Queried about Kusama’s storied obsessive nature, Judd said, “Don’t over-emphasize the obsessiveness. She always talked about being a little mad or a little crazy. She talked about, or at least thought about, well, she tried to try it anyway—committing suicide. She had a lot of trouble with ‘suicide’ and ‘seaside.’ She had trouble with ‘kitchen’ and ‘chicken’ too, as words.”

Atypical habits abounded, according to Judd. “Her behavior could be kind of strange,” he said of a recollection involving an old acquaintance who lived nearby. “He had a nice Siamese cat, a female cat, and she had kittens. Yayoi picked up a cat and sucked its nipple to see how it tasted.
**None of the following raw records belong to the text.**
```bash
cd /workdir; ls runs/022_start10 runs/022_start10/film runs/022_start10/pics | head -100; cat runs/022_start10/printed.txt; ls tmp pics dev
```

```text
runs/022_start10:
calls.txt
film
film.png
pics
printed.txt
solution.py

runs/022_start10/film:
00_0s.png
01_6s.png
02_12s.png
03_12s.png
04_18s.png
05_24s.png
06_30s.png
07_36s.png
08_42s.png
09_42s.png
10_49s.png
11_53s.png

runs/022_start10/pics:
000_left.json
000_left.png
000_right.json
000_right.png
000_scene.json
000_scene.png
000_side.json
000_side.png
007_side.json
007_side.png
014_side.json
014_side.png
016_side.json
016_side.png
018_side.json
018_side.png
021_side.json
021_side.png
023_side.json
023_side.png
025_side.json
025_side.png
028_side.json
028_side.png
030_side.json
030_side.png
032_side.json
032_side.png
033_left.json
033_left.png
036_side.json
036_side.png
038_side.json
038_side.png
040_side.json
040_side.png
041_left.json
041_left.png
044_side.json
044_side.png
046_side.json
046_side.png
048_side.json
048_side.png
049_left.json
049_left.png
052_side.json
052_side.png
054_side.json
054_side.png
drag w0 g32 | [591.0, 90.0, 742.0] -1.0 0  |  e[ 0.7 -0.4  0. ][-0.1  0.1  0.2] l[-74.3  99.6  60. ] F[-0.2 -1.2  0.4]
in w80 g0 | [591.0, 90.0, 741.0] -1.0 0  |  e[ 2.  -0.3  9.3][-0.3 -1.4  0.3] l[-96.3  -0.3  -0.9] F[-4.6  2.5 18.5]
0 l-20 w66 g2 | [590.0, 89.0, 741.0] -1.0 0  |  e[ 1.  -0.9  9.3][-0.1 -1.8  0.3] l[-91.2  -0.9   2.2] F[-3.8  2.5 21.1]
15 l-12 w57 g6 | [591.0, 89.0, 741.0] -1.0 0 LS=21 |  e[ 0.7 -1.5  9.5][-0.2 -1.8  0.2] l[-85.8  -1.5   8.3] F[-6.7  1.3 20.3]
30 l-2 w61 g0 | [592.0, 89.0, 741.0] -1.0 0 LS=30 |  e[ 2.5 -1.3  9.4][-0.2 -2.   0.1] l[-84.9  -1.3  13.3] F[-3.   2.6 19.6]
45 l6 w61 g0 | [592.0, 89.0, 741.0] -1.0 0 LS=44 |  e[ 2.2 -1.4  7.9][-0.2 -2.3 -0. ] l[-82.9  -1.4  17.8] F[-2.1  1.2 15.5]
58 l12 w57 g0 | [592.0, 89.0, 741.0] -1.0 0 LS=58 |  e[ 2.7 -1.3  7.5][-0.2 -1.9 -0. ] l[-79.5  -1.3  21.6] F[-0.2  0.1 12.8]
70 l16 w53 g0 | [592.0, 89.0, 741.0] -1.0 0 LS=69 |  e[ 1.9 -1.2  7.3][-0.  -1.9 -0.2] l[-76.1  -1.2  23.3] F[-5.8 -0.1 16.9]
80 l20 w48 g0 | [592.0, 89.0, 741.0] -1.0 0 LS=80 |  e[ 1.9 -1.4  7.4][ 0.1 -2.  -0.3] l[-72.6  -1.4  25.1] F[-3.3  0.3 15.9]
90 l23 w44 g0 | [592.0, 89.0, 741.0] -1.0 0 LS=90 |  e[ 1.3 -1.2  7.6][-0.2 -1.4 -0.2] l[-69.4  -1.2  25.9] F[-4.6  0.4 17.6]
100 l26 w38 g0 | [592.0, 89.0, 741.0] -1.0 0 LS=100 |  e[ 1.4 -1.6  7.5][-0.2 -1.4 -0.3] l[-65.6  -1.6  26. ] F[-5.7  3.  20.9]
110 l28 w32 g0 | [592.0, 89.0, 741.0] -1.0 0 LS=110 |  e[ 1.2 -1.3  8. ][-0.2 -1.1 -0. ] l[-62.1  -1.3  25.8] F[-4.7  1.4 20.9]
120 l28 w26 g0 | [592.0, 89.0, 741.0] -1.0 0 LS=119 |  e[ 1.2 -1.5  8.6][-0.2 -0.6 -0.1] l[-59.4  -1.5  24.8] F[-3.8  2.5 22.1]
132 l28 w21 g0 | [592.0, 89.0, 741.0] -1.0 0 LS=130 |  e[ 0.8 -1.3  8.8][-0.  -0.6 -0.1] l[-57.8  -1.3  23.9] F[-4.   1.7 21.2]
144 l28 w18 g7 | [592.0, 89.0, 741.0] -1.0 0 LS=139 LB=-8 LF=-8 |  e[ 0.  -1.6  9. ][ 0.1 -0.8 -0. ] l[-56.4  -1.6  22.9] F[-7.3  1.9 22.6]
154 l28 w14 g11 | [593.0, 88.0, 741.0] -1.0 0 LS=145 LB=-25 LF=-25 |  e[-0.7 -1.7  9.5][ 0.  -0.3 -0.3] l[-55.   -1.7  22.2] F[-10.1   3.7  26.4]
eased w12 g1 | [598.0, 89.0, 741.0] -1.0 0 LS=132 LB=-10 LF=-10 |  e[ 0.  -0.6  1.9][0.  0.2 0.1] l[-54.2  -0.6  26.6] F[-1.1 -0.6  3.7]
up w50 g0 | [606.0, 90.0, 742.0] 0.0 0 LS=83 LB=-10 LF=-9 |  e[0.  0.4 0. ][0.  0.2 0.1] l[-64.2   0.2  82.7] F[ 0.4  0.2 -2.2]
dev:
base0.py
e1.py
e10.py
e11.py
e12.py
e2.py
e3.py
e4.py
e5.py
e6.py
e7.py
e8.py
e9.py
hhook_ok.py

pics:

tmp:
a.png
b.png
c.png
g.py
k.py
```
She didn’t think much of it. She just picked up the cat, and everyone was very surprised.”

More consequential than the flavor of cat milk, however, was a general impression that lasted. Asked what he learned from Kusama, Judd said, “A lot. She was a very serious artist. She really worked hard, but so did I. She was ahead of me in terms of developing her work and her paintings. She paid more attention or understood more thoroughly what had to be done about the paintings that Pollock, Newman, Rothko, and Still had done.”

Then he offered perhaps his highest form of praise: “To some extent, she was kind of a model for me.”